Olympic rowing event

The men's single sculls was a rowing event held as part of the Rowing at the 1912 Summer Olympics programme. It was the fourth appearance of the event. The competition was held from 17 to 19 July at Djurgårdsbrunnsviken. There were 13 competitors from 11 nations. Each nation could have up to two boats. The event was won by Wally Kinnear of Great Britain, the nation's second consecutive victory in the men's single sculls. The other three medal-winning nations were new to the podium in the event. Kinnear beat Everard Butler of Canada in the semifinals, while Belgium's Polydore Veirman prevailed over Mart Kuusik of the Russian Empire; Butler and Kuusik received bronze medals. Veirman earned silver after falling to Kinnear in the final.

==Background==

This was the fourth appearance of the event. Rowing had been on the programme in 1896 but was cancelled due to bad weather.

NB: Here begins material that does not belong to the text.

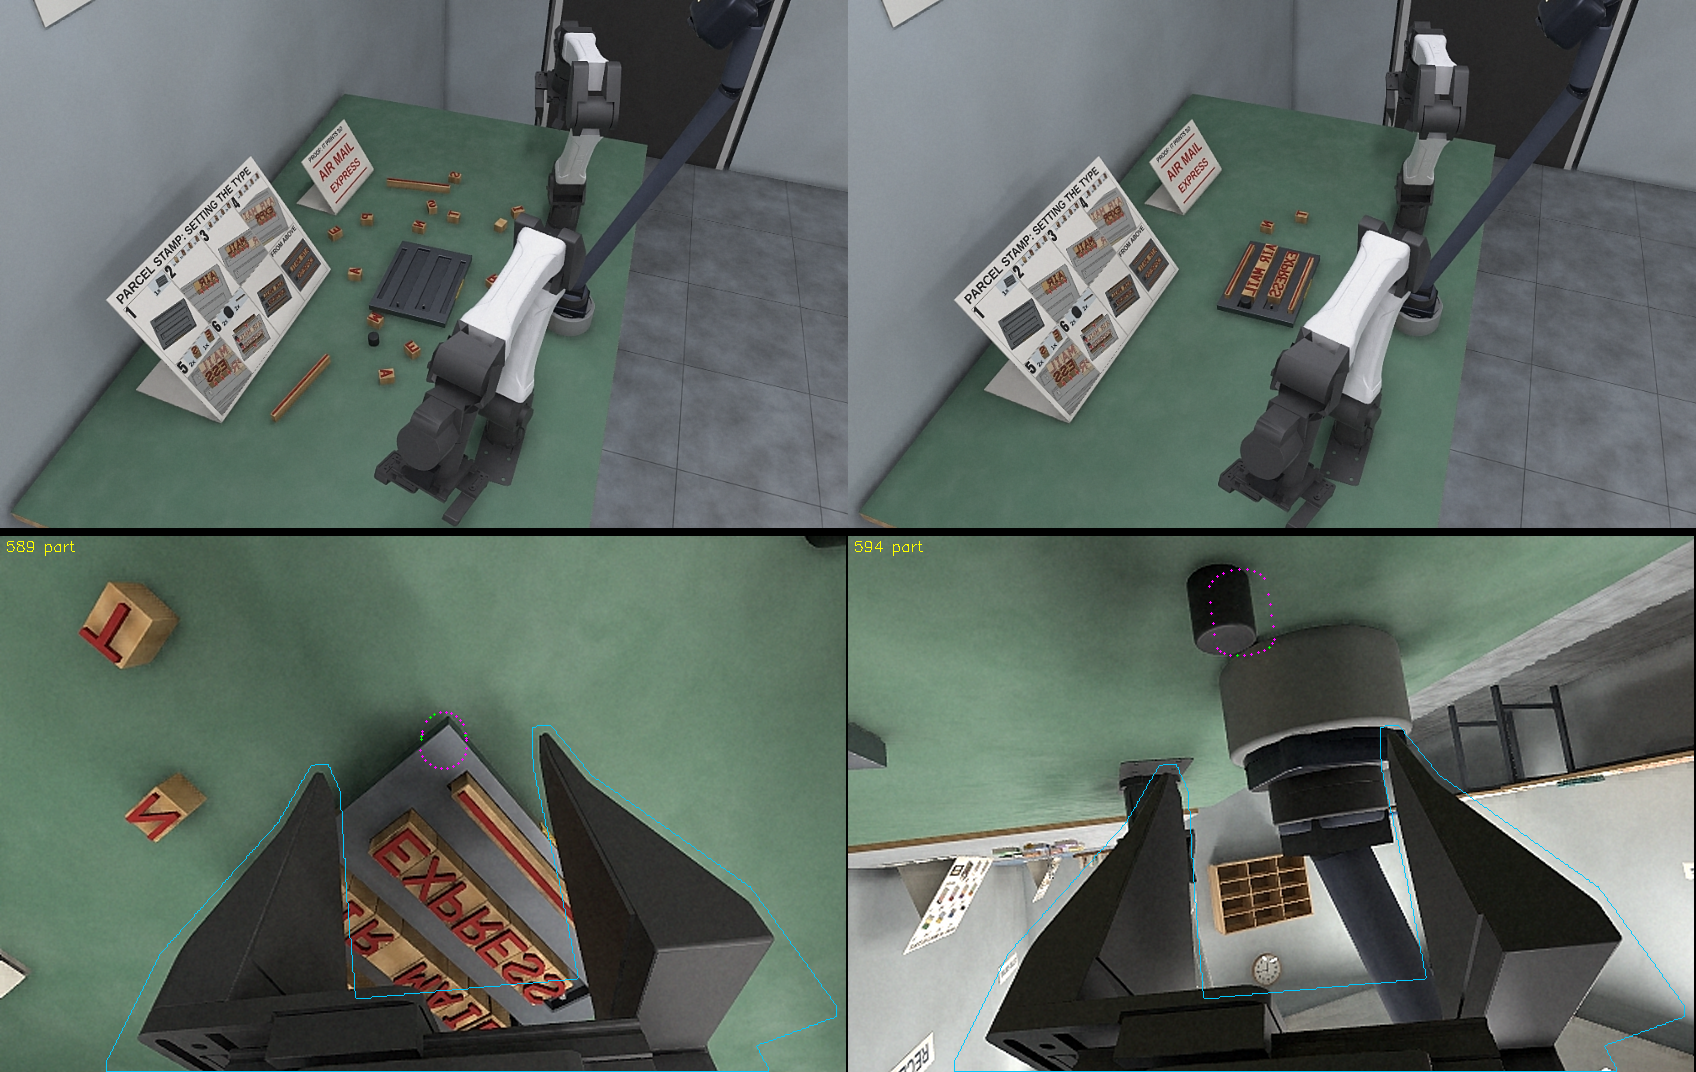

The single sculls has been held every time that rowing has been contested, beginning in 1900.

The two favorites in the event were likely Wally Kinnear of Great Britain (the Diamond Challenge Sculls winner in 1910 and 1911) and Polydore Veirman of Belgium, who would win the European championship later in 1912. Another strong contender was Everard Butler of Canada, the top North American sculler and winner of the National Association of Amateur Oarsmen events in 1911 and 1912.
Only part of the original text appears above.